While hallucinogens are certainly interesting, it's not easy to see how they relate to Quidditch--it's obviously not Rowling's intent to imply that the players are hallucinating that they're flying.
But the author redeems himself, somewhat, in the second section, as he traces the history and origins of magic, myth, and superstition. Less gimmicky, this section is more historical and thoughtful. He notes that the tendency for superstition isn't just human--many creatures, including pigeons, develop their own version of the lucky rabbit's foot. His exploration into the history of witchcraft dispels long-held myths about the existence of covens.
The mythical griffin, a creature with the body of a lion and the head and wings of an eagle, may actually be the dinosaur Protoceratops, whose beaked skulls and hulking shoulder bones were discovered hundreds of years B.C. in the Gobi Desert.

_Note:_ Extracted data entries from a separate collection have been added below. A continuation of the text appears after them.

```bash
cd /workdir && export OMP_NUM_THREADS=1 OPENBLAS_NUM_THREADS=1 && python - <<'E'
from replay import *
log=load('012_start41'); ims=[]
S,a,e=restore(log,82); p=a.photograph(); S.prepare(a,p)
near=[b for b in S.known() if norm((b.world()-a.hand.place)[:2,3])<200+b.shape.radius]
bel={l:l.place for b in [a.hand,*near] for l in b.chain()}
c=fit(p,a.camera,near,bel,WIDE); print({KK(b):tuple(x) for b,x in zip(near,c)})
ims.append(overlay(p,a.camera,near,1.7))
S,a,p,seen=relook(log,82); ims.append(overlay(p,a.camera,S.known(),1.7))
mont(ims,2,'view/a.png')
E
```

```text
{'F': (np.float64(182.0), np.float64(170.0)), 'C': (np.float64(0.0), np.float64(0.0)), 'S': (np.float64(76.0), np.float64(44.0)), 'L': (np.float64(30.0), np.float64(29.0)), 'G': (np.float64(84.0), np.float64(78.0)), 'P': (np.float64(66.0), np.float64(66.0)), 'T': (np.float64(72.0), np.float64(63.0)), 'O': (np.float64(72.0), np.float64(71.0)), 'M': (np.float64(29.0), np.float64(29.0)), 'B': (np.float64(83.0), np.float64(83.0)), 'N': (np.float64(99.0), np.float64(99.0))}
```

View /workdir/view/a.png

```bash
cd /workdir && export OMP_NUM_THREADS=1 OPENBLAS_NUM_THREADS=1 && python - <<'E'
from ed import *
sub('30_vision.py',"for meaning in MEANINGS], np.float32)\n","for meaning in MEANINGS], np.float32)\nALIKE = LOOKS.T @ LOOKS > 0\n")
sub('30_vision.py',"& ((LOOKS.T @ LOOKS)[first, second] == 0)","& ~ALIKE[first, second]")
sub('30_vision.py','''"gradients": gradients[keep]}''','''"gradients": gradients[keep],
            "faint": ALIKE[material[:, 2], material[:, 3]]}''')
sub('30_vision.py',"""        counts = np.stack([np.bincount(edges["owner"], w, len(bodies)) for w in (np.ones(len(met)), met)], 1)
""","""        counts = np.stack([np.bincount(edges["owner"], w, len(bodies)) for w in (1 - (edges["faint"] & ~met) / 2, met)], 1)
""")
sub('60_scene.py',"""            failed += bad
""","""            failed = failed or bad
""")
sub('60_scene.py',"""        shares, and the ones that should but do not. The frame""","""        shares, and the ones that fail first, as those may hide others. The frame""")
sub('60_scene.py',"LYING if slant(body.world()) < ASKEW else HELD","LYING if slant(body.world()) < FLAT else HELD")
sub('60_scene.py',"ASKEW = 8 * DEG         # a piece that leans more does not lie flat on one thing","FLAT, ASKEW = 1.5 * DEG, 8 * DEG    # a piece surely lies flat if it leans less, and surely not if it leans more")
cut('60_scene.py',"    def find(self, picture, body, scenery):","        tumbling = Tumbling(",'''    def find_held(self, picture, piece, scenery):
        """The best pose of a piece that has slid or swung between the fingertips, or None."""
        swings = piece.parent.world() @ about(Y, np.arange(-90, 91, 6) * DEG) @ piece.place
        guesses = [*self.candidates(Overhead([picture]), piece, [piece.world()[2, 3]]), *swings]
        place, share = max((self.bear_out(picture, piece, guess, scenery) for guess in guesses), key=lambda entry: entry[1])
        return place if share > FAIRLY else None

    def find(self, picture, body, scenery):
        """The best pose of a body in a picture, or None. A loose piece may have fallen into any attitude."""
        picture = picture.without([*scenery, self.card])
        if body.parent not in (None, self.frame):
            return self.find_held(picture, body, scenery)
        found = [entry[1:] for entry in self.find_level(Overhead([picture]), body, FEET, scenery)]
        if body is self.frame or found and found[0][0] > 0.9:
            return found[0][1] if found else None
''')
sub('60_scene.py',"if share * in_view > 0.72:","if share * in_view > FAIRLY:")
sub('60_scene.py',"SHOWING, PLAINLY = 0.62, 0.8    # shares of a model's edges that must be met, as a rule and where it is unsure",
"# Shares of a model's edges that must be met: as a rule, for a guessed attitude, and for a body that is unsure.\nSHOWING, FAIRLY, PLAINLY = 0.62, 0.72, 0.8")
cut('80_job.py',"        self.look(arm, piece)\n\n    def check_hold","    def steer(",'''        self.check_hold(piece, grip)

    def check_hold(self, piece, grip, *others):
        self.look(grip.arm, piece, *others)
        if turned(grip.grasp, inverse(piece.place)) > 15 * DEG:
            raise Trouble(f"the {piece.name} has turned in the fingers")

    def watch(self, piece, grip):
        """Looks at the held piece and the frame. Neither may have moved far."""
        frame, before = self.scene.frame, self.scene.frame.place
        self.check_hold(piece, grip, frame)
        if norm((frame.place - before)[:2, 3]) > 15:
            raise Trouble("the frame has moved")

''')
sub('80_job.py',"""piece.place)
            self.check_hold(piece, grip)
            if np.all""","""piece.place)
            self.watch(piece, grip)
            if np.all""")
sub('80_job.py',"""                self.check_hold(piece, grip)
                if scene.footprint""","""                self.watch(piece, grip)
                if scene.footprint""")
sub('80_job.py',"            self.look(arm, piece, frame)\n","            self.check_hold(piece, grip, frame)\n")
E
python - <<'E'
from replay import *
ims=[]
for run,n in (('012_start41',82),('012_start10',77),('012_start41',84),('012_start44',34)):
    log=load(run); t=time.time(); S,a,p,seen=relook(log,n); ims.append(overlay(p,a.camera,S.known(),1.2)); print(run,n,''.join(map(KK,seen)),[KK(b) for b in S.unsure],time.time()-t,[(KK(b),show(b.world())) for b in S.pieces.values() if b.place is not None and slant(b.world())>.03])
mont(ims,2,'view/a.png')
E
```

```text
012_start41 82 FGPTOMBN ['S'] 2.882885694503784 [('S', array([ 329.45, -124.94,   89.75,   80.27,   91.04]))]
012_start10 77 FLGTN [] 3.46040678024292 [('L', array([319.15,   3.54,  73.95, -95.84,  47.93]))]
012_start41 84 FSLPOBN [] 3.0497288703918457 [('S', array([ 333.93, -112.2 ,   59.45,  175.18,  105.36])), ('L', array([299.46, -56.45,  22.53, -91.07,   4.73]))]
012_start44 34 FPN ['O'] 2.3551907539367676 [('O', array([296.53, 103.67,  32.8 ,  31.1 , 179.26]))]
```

Highfield also earns extra points for his willingness to pay proper attention to chemistry. Chemists collectively lament that their field often gets short shrift from a media that mistakenly assumes the subject isn't as vital as biology or as flashy as astronomy. Highfield describes at length alchemists' attempts to discover elixirs for transmutation, and doesn't shy away from fullerene nanotubes, hydrogen sulfide, or benzoquinones.
Ultimately, though the book is chock-full of interesting tidbits and the occasional revelatory passage, it suffers from a lack of focus. Even meaty subjects like human belief and consciousness can only be given a brief nod.
He puts together a few nice thoughts about the limitations of science, summarizing at the end, "Science may be special, but Harry Potter, as a work of art, is more so. Harry Potter is unique." Unfortunately, however, "The Science of Harry Potter" is not.